The next morning the two children went to work, when children of their
years ought to have been still in bed dreaming their little dreams.

The great wheels at the pithead seemed terrible in their never-ending
revolutions, as they flew round to bring up the loads of coal. The big
yawning chasm, with the swinging steel rope, running away down into the
great black hole, was awesome to look at, as the rope wriggled and
swayed with its sinister movements; and the roar and whir of wheels,
when the tables started, bewildered them. These crashed and roared and
crunched and groaned; they would squeal and shriek as if in pain, then
they would moan a little, as if gathering strength to break out in
indignant protest; and finally, roar out in rebellious anger, giving
Robert the idea of an imprisoned monster of gigantic strength which had
been harnessed whilst it slept, but had wakened at last to find itself
impotent against its Lilliputian captor--man.

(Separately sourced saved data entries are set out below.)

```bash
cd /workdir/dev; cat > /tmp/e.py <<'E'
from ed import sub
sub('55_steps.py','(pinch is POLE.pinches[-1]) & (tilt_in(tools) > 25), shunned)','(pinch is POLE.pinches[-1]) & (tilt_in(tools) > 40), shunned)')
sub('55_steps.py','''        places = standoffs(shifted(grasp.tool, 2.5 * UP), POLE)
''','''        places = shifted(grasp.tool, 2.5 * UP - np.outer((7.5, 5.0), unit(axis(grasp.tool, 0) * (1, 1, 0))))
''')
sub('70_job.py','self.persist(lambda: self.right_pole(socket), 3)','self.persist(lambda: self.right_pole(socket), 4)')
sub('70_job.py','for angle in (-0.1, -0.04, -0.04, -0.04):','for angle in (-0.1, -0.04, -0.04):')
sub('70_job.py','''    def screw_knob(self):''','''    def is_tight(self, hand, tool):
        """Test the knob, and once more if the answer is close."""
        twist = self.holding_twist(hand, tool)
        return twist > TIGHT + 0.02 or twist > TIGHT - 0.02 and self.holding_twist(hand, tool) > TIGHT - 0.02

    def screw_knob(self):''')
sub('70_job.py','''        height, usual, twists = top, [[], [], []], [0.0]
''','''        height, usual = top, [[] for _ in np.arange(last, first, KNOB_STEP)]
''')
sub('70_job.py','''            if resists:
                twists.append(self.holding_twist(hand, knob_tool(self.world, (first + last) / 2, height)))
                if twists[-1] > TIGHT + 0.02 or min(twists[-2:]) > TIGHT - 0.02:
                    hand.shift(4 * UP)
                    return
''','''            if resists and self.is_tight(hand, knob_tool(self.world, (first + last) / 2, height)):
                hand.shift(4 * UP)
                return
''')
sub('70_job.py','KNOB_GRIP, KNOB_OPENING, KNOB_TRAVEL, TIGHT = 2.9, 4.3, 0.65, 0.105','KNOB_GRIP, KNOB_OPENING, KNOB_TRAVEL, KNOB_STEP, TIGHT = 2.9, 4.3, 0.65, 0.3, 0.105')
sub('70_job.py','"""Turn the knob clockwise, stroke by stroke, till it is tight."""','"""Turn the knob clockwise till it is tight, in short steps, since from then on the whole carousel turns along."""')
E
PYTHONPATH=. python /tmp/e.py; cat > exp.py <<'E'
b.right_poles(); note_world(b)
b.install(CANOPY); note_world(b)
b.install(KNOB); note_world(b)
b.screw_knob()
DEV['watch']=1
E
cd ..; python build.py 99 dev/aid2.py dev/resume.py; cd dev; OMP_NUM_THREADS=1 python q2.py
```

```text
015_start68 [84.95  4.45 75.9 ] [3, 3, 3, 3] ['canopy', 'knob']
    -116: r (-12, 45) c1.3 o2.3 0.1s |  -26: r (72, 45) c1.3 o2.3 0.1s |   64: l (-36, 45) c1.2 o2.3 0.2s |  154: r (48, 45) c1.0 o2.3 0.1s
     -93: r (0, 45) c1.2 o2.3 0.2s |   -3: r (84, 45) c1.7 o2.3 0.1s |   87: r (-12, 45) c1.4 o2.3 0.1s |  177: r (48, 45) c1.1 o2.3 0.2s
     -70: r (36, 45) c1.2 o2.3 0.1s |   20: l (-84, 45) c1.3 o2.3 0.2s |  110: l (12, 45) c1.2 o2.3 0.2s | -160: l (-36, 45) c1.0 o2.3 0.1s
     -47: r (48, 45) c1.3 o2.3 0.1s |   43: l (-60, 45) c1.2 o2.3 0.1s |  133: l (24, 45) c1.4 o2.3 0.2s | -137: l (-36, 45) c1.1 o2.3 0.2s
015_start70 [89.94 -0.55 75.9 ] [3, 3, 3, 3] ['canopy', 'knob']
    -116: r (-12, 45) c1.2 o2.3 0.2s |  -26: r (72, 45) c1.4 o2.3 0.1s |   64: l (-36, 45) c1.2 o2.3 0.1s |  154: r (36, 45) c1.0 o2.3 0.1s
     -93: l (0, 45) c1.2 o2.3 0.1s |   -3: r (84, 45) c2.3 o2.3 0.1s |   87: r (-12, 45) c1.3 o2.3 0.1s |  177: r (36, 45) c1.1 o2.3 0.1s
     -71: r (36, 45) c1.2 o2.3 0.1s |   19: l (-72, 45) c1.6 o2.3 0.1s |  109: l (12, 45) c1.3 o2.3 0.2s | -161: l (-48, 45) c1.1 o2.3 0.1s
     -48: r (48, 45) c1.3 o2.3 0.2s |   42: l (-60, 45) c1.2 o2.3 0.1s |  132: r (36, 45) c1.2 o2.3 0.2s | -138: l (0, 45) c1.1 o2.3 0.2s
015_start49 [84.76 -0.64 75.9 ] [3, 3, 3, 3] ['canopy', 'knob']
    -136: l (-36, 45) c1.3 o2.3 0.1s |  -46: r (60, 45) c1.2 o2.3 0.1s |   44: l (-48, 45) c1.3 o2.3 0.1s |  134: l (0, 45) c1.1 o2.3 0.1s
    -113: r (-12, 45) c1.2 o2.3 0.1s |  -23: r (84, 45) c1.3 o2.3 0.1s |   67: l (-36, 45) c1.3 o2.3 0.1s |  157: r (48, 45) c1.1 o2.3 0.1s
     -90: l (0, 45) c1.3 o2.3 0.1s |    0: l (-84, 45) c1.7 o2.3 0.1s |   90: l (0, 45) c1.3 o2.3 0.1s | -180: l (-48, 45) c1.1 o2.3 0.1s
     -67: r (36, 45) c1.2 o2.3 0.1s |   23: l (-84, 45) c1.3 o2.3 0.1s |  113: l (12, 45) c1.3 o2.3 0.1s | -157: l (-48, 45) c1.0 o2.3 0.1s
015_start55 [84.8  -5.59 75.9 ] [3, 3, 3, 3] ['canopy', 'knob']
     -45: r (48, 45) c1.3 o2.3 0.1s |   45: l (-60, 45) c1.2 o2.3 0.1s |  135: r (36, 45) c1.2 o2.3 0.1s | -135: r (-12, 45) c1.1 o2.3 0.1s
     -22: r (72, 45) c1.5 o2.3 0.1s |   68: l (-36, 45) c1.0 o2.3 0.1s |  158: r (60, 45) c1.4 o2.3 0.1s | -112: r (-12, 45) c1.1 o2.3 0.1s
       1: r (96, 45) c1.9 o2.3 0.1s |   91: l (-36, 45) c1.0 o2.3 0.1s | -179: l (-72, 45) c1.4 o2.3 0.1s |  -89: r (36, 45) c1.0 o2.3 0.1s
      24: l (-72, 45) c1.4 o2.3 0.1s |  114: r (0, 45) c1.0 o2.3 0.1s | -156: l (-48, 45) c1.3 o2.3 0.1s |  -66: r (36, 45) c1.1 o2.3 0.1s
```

An old man instructed them in their duties.

"You'll staun here," he panted, indicating a little platform about two
feet broad, and running along the full length of the "scree." "You'll
watch for every bit stane that comes doon, an' dinna' let any past. Pick
them oot as soon as you see them, an' fling them owre there, an' Dickie
Tamson'll fill them into the hutch, an' get them taken to the dirt
bing."

"A' richt," said Robert, as he looked at the narrow platform, with its
weak, inadequate railing, which could hardly prevent anyone from falling
down on to the wagon track, some fifteen or twenty feet below on one
side, or on to the moving "scree" on the other.

"Weel, mind an' no' let any stanes gang past, for there are aye
complaints comin' in aboot dirty coals. If ye dinna work an' keep oot
the stanes, you'll get the sack," and he said this as if he meant to
convey to them that he was the sole authority on the matter.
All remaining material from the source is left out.